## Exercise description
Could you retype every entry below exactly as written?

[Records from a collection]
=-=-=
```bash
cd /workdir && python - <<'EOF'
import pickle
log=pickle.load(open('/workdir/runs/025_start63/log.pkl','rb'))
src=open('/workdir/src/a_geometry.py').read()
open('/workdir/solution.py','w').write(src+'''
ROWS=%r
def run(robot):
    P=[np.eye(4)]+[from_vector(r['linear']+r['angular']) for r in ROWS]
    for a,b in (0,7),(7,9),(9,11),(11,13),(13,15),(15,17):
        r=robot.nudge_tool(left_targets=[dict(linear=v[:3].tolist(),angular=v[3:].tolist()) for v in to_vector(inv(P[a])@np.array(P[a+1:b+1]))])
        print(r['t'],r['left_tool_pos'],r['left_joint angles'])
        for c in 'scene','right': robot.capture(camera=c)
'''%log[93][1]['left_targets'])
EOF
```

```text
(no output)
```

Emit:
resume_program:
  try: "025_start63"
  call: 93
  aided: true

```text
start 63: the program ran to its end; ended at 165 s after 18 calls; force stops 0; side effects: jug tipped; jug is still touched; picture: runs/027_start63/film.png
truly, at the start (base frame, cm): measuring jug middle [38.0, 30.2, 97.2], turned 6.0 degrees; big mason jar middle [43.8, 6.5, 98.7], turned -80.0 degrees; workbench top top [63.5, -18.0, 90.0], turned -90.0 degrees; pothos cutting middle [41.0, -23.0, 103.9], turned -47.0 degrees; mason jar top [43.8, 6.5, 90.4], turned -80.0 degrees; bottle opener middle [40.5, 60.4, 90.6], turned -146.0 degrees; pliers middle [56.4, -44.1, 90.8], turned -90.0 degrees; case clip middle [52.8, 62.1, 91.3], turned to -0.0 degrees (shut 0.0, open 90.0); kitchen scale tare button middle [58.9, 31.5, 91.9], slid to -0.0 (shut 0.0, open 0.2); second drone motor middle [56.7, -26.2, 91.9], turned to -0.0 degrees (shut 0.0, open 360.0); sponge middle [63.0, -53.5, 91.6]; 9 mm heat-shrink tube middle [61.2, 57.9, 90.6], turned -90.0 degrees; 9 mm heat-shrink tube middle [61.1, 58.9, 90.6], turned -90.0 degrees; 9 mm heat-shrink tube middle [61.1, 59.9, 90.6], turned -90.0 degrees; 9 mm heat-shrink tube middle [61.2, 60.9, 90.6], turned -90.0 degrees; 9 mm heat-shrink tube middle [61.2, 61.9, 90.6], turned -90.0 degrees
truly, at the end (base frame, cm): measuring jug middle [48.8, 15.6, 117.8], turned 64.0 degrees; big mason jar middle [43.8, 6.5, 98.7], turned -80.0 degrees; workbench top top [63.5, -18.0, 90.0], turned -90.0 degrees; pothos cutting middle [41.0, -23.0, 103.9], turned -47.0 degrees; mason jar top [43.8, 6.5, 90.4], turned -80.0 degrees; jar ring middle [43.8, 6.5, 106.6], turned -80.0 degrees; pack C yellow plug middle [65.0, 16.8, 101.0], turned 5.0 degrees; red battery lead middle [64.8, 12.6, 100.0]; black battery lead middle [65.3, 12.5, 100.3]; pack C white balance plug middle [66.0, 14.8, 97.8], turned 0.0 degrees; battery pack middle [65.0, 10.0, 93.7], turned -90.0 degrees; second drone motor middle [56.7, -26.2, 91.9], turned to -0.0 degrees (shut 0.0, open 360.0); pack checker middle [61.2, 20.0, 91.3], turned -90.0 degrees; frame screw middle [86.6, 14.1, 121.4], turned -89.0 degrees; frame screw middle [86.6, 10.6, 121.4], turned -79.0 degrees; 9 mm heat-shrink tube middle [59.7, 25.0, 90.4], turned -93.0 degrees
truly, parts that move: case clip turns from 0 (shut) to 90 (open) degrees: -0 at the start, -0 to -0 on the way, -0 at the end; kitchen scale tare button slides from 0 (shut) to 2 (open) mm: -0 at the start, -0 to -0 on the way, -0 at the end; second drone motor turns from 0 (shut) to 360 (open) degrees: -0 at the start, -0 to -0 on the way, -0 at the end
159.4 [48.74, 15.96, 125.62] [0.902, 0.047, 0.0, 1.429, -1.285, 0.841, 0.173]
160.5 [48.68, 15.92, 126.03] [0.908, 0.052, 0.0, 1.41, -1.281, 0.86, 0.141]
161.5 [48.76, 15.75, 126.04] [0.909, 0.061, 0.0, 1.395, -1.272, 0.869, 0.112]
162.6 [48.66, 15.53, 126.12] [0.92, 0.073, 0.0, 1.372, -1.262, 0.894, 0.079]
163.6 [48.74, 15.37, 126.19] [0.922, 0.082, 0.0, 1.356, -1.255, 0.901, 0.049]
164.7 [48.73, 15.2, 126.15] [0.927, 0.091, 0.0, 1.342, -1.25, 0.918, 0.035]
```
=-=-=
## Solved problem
```bash
cd /workdir && python - <<'EOF'
import pickle
log=pickle.load(open('/workdir/runs/025_start63/log.pkl','rb'))
src=open('/workdir/src/a_geometry.py').read()
open('/workdir/solution.py','w').write(src+'''
ROWS=%r
def run(robot):
    P=[np.eye(4)]+[from_vector(r['linear']+r['angular']) for r in ROWS]
    for a,b in (0,7),(7,9),(9,11),(11,13),(13,15),(15,17):
        r=robot.nudge_tool(left_targets=[dict(linear=v[:3].tolist(),angular=v[3:].tolist()) for v in to_vector(inv(P[a])@np.array(P[a+1:b+1]))])
        print(r['t'],r['left_tool_pos'],r['left_joint angles'])
        for c in 'scene','right': robot.capture(camera=c)
'''%log[93][1]['left_targets'])
EOF
```

```text
(no output)
```

Emit:
resume_program:
  try: "025_start63"
  call: 93
  aided: true

```text
start 63: the program ran to its end; ended at 165 s after 18 calls; force stops 0; side effects: jug tipped; jug is still touched; picture: runs/027_start63/film.png
truly, at the start (base frame, cm): measuring jug middle [38.0, 30.2, 97.2], turned 6.0 degrees; big mason jar middle [43.8, 6.5, 98.7], turned -80.0 degrees; workbench top top [63.5, -18.0, 90.0], turned -90.0 degrees; pothos cutting middle [41.0, -23.0, 103.9], turned -47.0 degrees; mason jar top [43.8, 6.5, 90.4], turned -80.0 degrees; bottle opener middle [40.5, 60.4, 90.6], turned -146.0 degrees; pliers middle [56.4, -44.1, 90.8], turned -90.0 degrees; case clip middle [52.8, 62.1, 91.3], turned to -0.0 degrees (shut 0.0, open 90.0); kitchen scale tare button middle [58.9, 31.5, 91.9], slid to -0.0 (shut 0.0, open 0.2); second drone motor middle [56.7, -26.2, 91.9], turned to -0.0 degrees (shut 0.0, open 360.0); sponge middle [63.0, -53.5, 91.6]; 9 mm heat-shrink tube middle [61.2, 57.9, 90.6], turned -90.0 degrees; 9 mm heat-shrink tube middle [61.1, 58.9, 90.6], turned -90.0 degrees; 9 mm heat-shrink tube middle [61.1, 59.9, 90.6], turned -90.0 degrees; 9 mm heat-shrink tube middle [61.2, 60.9, 90.6], turned -90.0 degrees; 9 mm heat-shrink tube middle [61.2, 61.9, 90.6], turned -90.0 degrees
truly, at the end (base frame, cm): measuring jug middle [48.8, 15.6, 117.8], turned 64.0 degrees; big mason jar middle [43.8, 6.5, 98.7], turned -80.0 degrees; workbench top top [63.5, -18.0, 90.0], turned -90.0 degrees; pothos cutting middle [41.0, -23.0, 103.9], turned -47.0 degrees; mason jar top [43.8, 6.5, 90.4], turned -80.0 degrees; jar ring middle [43.8, 6.5, 106.6], turned -80.0 degrees; pack C yellow plug middle [65.0, 16.8, 101.0], turned 5.0 degrees; red battery lead middle [64.8, 12.6, 100.0]; black battery lead middle [65.3, 12.5, 100.3]; pack C white balance plug middle [66.0, 14.8, 97.8], turned 0.0 degrees; battery pack middle [65.0, 10.0, 93.7], turned -90.0 degrees; second drone motor middle [56.7, -26.2, 91.9], turned to -0.0 degrees (shut 0.0, open 360.0); pack checker middle [61.2, 20.0, 91.3], turned -90.0 degrees; frame screw middle [86.6, 14.1, 121.4], turned -89.0 degrees; frame screw middle [86.6, 10.6, 121.4], turned -79.0 degrees; 9 mm heat-shrink tube middle [59.7, 25.0, 90.4], turned -93.0 degrees
truly, parts that move: case clip turns from 0 (shut) to 90 (open) degrees: -0 at the start, -0 to -0 on the way, -0 at the end; kitchen scale tare button slides from 0 (shut) to 2 (open) mm: -0 at the start, -0 to -0 on the way, -0 at the end; second drone motor turns from 0 (shut) to 360 (open) degrees: -0 at the start, -0 to -0 on the way, -0 at the end
159.4 [48.74, 15.96, 125.62] [0.902, 0.047, 0.0, 1.429, -1.285, 0.841, 0.173]
160.5 [48.68, 15.92, 126.03] [0.908, 0.052, 0.0, 1.41, -1.281, 0.86, 0.141]
161.5 [48.76, 15.75, 126.04] [0.909, 0.061, 0.0, 1.395, -1.272, 0.869, 0.112]
162.6 [48.66, 15.53, 126.12] [0.92, 0.073, 0.0, 1.372, -1.262, 0.894, 0.079]
163.6 [48.74, 15.37, 126.19] [0.922, 0.082, 0.0, 1.356, -1.255, 0.901, 0.049]
164.7 [48.73, 15.2, 126.15] [0.927, 0.091, 0.0, 1.342, -1.25, 0.918, 0.035]
```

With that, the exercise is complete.